Chicago economists — people who have their heads fuddled with nonsense

30 May, 2018 at 17:32 | Posted in Economics | 1 Comment

“Fisher Says Prices of Stocks Are Low,” said a headline in the New York Times on October 22, 1929, referring to economist Irving Fisher. Two days later, the stock market crashed, and by the end of November the New York Stock Exchange was down 30 percent from its peak. Fisher had based his statement on strong earnings reports, few industrial disputes, and evidence of high investment in research and development (R&D) and in other intangible capital. But since market prices fell dramatically so soon after Fisher’s statement, most analysts and economic historians concluded that Fisher was wrong: in October 1929 stocks were overvalued.

chicIn this paper, we use modern growth theory to evaluate this conclusion. When stocks of corporations are correctly priced, this theory says, their market value should equal the value of corporations’ productive assets, what we will call the fundamental value of corporations.2 Productive assets include both tangible and intangible assets.

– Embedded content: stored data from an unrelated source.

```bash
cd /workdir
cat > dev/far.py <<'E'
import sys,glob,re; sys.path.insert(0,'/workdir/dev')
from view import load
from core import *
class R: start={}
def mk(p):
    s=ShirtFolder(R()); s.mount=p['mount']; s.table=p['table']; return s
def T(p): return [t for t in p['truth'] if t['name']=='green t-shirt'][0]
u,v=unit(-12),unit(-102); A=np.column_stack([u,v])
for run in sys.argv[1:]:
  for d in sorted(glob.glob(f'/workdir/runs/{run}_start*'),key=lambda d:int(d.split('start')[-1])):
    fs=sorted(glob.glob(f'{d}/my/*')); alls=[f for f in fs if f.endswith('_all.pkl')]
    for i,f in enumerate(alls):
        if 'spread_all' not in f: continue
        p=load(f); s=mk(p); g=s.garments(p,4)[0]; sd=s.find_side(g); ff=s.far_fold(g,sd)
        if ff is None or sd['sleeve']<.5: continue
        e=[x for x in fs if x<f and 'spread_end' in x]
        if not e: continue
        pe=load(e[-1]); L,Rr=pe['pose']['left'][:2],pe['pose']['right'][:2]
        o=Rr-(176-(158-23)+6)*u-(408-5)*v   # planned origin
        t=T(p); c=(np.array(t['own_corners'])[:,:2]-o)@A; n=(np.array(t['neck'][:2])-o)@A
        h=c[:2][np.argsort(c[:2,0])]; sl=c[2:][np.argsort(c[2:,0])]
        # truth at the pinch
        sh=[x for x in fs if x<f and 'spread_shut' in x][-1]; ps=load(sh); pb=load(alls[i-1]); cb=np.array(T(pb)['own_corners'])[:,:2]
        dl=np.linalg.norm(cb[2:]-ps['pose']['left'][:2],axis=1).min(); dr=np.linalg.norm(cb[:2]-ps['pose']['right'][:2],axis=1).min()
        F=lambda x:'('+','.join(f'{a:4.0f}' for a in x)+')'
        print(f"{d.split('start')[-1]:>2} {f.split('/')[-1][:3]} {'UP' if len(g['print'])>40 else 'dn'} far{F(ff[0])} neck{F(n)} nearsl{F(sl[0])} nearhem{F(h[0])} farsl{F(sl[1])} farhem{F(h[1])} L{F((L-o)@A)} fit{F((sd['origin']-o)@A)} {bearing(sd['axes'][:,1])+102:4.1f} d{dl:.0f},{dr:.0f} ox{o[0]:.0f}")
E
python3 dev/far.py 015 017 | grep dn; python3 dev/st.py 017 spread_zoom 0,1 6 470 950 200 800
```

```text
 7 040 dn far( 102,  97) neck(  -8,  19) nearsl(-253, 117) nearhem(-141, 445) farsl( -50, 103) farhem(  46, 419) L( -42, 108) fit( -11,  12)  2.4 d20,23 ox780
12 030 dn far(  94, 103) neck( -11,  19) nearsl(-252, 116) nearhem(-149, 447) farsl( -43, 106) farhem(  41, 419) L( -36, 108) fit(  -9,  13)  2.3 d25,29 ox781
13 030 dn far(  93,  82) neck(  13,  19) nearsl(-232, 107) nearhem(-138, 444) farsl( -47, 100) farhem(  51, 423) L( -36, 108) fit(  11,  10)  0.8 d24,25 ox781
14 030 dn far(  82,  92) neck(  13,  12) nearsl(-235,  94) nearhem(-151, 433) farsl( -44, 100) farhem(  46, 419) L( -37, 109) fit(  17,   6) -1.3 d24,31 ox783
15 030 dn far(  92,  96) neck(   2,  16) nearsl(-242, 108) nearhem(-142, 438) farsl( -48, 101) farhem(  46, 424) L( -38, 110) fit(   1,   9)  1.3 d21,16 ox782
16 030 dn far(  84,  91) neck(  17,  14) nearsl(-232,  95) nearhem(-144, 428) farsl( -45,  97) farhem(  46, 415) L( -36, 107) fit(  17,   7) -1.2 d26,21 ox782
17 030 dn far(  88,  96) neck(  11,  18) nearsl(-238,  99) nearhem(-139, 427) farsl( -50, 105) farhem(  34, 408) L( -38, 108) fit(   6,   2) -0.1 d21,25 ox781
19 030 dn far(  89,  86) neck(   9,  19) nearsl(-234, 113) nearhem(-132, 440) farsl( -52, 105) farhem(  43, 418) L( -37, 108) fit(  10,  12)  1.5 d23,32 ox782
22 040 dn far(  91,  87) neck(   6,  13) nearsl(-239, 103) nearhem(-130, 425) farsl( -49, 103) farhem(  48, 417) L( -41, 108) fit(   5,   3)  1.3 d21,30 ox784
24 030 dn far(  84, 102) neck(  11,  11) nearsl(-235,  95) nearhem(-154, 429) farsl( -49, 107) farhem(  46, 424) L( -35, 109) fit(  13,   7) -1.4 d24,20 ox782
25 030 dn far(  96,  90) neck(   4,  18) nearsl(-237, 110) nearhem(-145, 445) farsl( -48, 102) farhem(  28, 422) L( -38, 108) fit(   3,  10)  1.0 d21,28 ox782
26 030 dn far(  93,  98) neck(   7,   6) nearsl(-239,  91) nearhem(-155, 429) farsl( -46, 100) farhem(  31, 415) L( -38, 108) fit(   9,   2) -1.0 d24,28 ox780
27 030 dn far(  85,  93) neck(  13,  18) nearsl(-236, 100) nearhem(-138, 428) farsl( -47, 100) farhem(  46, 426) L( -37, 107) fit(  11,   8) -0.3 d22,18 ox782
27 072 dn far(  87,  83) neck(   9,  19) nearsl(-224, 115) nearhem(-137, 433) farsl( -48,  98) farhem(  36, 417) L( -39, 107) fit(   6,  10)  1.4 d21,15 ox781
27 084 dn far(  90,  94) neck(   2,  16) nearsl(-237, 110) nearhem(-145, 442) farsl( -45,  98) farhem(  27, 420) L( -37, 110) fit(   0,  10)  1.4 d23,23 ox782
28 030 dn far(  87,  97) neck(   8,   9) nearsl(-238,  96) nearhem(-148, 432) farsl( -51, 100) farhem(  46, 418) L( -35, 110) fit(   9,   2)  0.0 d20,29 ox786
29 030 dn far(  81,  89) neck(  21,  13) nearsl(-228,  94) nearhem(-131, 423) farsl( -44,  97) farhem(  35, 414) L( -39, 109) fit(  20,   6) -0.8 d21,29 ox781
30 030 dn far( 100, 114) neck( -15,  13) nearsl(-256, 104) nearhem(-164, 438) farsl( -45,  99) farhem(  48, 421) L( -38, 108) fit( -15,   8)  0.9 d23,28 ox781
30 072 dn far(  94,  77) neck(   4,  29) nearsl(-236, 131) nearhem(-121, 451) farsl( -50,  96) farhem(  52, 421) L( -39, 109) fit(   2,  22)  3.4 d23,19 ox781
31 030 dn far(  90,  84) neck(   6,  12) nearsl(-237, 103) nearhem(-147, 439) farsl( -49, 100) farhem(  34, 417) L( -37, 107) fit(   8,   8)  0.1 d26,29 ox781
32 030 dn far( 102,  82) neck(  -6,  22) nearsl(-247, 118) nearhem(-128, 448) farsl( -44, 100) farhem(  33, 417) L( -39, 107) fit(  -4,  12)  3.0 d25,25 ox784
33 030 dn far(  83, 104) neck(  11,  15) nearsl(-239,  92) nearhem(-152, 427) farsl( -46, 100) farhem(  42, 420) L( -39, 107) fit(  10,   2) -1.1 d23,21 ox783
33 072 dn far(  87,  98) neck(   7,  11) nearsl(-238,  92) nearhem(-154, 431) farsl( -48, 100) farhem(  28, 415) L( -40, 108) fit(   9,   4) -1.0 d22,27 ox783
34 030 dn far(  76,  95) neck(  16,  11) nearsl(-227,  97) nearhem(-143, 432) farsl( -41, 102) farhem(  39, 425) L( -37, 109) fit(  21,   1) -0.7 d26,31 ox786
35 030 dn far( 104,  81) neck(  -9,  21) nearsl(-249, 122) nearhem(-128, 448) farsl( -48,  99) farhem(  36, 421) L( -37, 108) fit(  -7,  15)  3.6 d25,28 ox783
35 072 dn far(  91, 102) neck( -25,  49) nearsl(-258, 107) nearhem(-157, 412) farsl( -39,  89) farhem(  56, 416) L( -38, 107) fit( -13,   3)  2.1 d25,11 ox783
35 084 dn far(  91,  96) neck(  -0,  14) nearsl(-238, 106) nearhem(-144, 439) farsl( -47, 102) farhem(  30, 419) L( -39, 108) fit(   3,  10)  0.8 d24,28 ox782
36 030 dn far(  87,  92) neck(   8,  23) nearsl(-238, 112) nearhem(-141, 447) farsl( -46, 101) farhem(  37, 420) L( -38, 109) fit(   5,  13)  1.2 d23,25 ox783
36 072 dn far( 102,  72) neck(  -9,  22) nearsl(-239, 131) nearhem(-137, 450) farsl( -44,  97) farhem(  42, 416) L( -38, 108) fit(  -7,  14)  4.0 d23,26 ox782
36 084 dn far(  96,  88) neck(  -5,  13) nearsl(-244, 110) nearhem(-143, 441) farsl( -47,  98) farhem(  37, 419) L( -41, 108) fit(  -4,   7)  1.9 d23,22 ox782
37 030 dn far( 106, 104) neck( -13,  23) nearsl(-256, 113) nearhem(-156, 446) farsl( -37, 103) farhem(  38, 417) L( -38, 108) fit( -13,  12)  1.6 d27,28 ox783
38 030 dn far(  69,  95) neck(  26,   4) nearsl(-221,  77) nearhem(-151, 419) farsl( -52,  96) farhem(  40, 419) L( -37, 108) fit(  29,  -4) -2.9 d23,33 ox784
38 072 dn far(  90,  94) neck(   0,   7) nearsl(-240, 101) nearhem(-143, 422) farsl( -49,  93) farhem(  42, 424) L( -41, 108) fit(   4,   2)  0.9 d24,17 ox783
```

We have direct measures of corporate tangible capital and land and of the tax rates that affect the prices of these assets. We also have measures of profits and the growth rate of the economy which, together with the tangible capital measures, allow us to infer the size of the stock of intangible capital in the corporate sector. We thus can compare the total value of corporate productive assets to the actual market value of corporate stocks at the time of the crash.

Our results support Fisher’s view. A conservative estimate of the fundamental value of U.S. corporations in 1929—which assumes as low a value for intangible capital as observations allow—is at least 21 times the value of after-tax corporate earnings (or 1.9 times gross national product or GNP). The highest estimate of the actual 1929 market value of corporate stocks (based on samples of publicly traded stocks) is 19 times the value of after-tax corporate earnings at their peak in 1929 (or 1.67 times GNP). This is strong evidence that Fisher was right: stock prices in the fall of 1929 were a little low relative to fundamental values.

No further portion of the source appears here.